Sunday 18 August 2019

Actions 'defo' speak louder than words

Missing out on the Yes vote on same-sex marriage induces a bout of homesickness for Sophie Donaldson

A FAIR GO: Celebrations on Sydney’s Oxford Street after results from Australia’s marriage equality postal vote came through. Photo: Steven Saphore/Reuters
A FAIR GO: Celebrations on Sydney’s Oxford Street after results from Australia’s marriage equality postal vote came through. Photo: Steven Saphore/Reuters
Sophie Donaldson

Sophie Donaldson

The suburb I grew up in is within a sprawling residential district called Belconnen, located to the north of Canberra's city centre. Until last Wednesday, the most exciting thing to happen in Belconnen was the arrival of a Starbucks.

Last week the results of the postal vote on same-sex marriage in Australia were read out at the headquarters of the Australian Bureau of Statistics in Belconnen, as countless anxious people watched. The announcement that 62pc of respondents had voted in favour of change was met with scenes of utter jubilation.

For those who haven't been keeping up with the political to-and-fro surrounding the question of marriage equality Down Under, it is not standard practice for Belconnen to be the epicentre of such historic announcements.

While it is compulsory for Australians to vote in referendums, this was not a referendum. When a proposed plebiscite was blocked by the Senate in August, the government opted for a non-legally-binding postal vote conducted by the Australian Bureau of Statistics instead of the Electoral Commission.

This was despite the fact that, unlike the Irish referendum in 2015, it was entirely possible to make the necessary changes in Parliament by simply amending the Marriage Act. Polls showed that the majority of Australians were in favour of marriage equality.

Despite being a longtime advocate for marriage equality, prime minister Malcolm Turnbull was unwilling to bring the matter to Parliament, a move that would have spared his LGBT+ citizens the demeaning, damaging process that entailed, and instead handed it over to the general public.

There are few things that will quell your homesickness faster than feeling you are being discriminated against by your own country. Suffice to say, like many other LGBT+ Australians, it's been a mixed bag of emotion I've been feeling for the place over the past few months.
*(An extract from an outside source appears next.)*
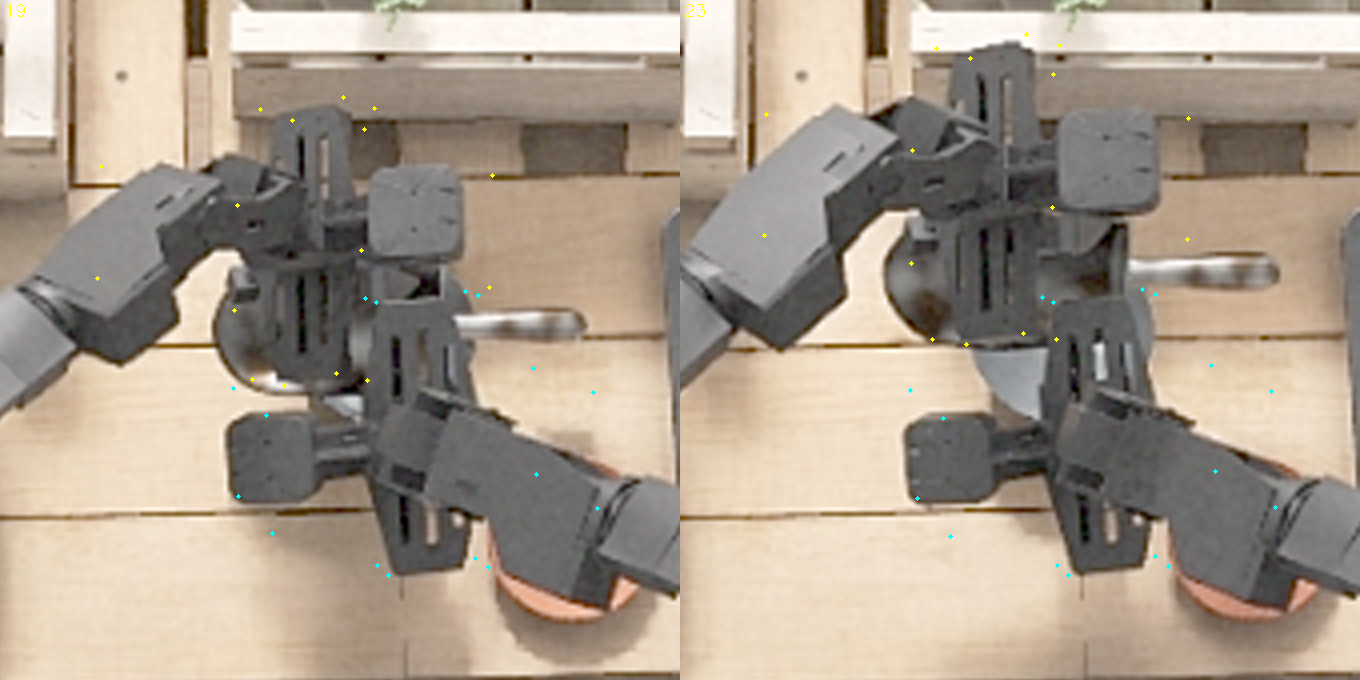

Conversely, there are few things that will induce homesickness more than feeling you are missing out on a momentous occasion. When I woke up to reams of delighted text messages and a newsfeed of rainbow flags, happy but tear-glazed faces, proclamations of love and marriage proposals, there was nowhere else I wanted to be. I am sure so many Irish people living in Australia at the time of the 2015 referendum felt exactly the same way.

Among all the things that distance gives you perhaps the most powerful is perspective. The result of growing up in one place is that you are ingrained with a certain understanding of your surroundings. It is only when you leave and view it from afar you get to see the bigger picture.

As children we were told that Australia was "the lucky country" - a land of opportunity, a relatively classless society that affords all citizens equal opportunity. It prides itself on being 'multicultural' - the subtext being that no matter how different you are to your neighbour, your race, religion or ethnicity would never be a barrier. Your orientation would never denote you as different.

Perhaps that's why it was such an unpleasant surprise that the No campaign was so, well, unpleasant.

Just as we make assumptions about our own identity, so too does the outside world have its preconceived ideas about us. Australians are often considered good-natured larrikins who, as Leo Varadkar put it, are willing to give everyone a fair go. We are rowdy beer drinkers imbued with a sunny disposition and so laidback we 'defo' can't be bothered to pronounce words properly.

Aussies might be considered a loud-mouthed bunch, but actually we are not big talkers. We are not necessarily the most eloquent of nations or the most adept at expressing our vulnerabilities, particularly our young male population.

The macho Aussie stereotype still pervades - perhaps a hangover from a British colonial past that would have been rife with stiff upper lips, and overly emotional displays are regarded with suspicion. Indeed, when Senator Penny Wong, the first openly gay female senator, was photographed weeping into her hands after the results were delivered, she quickly assured everyone she was "embarrassed".

After she had afforded herself a moment of uncensored sobbing, the following day Senator Wong was back on form and delivered a moving speech to the Senate in which she observed that the debate had brought out "the best of our country and also the worst".

That's the other thing about being away from home; you come to accept the good with the bad. As you realise some uncomfortable truths about the place you thought you knew so well, you also come to appreciate the things that make it unlike anywhere else.

You understand it is flawed but that there are still many things about it to be proud of. Australians mightn't be the best talkers but thankfully, this time our actions have spoken louder.